RCL Foods Limited
- Type: Public
- Traded as: JSE: RCL
- ISIN: ZAE000179438
- Industry: Consumer Goods
- Predecessor: Rainbow Chicken Ltd
- Founded: 1960; 66 years ago
- Headquarters: Westville, KwaZulu-Natal, South Africa
- Area served: Southern Africa
- Key people: Paul Cruickshank (CEO) Jannie Durand (Chairman)
- Products: Food
- Revenue: R34.9 billion (2022)
- Operating income: R1.1 billion (2022)
- Net income: R751.8 million (2022)
- Owner: Remgro (77.7%)
- Number of employees: 20,479 (2015)
- Website: rclfoods.com

= RCL Foods =

South African consumer goods company

RCL Foods Limited is a South African consumer goods and milling company.

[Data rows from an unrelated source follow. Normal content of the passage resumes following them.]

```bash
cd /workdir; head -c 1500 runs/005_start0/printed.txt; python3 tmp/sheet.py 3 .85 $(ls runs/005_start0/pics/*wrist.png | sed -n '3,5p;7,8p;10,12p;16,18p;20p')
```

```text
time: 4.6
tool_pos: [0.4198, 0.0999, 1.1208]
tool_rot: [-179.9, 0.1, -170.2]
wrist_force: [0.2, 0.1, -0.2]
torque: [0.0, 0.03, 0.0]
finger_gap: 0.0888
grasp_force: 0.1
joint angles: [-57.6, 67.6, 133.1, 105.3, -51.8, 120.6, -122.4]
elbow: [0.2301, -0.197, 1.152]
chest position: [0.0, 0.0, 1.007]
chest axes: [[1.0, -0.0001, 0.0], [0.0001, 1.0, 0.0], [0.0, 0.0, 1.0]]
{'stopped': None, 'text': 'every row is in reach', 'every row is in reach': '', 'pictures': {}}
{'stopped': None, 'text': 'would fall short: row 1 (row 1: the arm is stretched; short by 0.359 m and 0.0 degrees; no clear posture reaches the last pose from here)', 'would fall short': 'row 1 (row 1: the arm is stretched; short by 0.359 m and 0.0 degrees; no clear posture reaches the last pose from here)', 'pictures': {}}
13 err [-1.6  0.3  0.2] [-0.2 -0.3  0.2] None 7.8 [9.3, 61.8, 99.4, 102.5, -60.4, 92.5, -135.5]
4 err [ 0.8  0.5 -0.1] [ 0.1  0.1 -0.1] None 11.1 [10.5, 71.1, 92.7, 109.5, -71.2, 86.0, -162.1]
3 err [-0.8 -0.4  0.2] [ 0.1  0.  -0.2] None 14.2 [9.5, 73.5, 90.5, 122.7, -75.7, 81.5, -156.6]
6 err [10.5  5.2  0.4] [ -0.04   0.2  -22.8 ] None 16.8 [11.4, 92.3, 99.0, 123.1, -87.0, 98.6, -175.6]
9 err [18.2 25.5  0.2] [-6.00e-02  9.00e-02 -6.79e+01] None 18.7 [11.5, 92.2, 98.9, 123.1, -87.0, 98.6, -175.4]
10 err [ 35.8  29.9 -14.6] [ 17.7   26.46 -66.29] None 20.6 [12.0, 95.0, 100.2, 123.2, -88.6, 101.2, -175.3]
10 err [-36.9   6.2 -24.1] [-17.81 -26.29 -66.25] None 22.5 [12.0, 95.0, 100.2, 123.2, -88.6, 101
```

Founded in 1960 as Rainbow Chicken Ltd, the company has its headquarters in Westville near Durban, and employs over 20,000 people.

RCL is 77.7% owned by the South African investment firm Remgro. In 2017, the company announced it would be cutting its workforce by 1,350 people due to increased chicken imports into South Africa from Europe and the US following the signing of trade agreements with them.

== Foodcorp ==
In 2012, RCL bought a controlling 64.2% stake in the South African packaged foods company Foodcorp for R1.037 billion. In July 2013, RCL completed its buyout of Foodcorp by acquiring a final 23.9% stake for R393 million increasing its total holding in the company to 88.1%. Foodcorp was created following the merger between Kanhym and Fedfood in 1992 making it one of South Africa's largest food companies.

=== 2007 Foodcorp price fixing ===
In December 2012, Foodcorp voluntarily paid an R88 million fine to the South African Competition Commission for colluding with other bread producers to raise the price of bread by between 30c and 35c per loaf between 1999 and 2007. This fine reflected roughly 10% of Foodcorp's 2010 turnover in bread sales.

According to the commission, South Africa's four largest milling companies collectively controlling over 90 percent of the local flour market were involved in colluding with each other. The four firms (Foodcorp, Tiger Brands, Pioneer Foods and Premier Foods) facilitated their pricing activities through secret meetings and telephone calls between employees of these firms at various venues, including churches, stadiums and hotels. The commission found that these price-fixing activities had a negative effect on both consumers as a whole as well as preventing smaller bakeries from being effective competitors.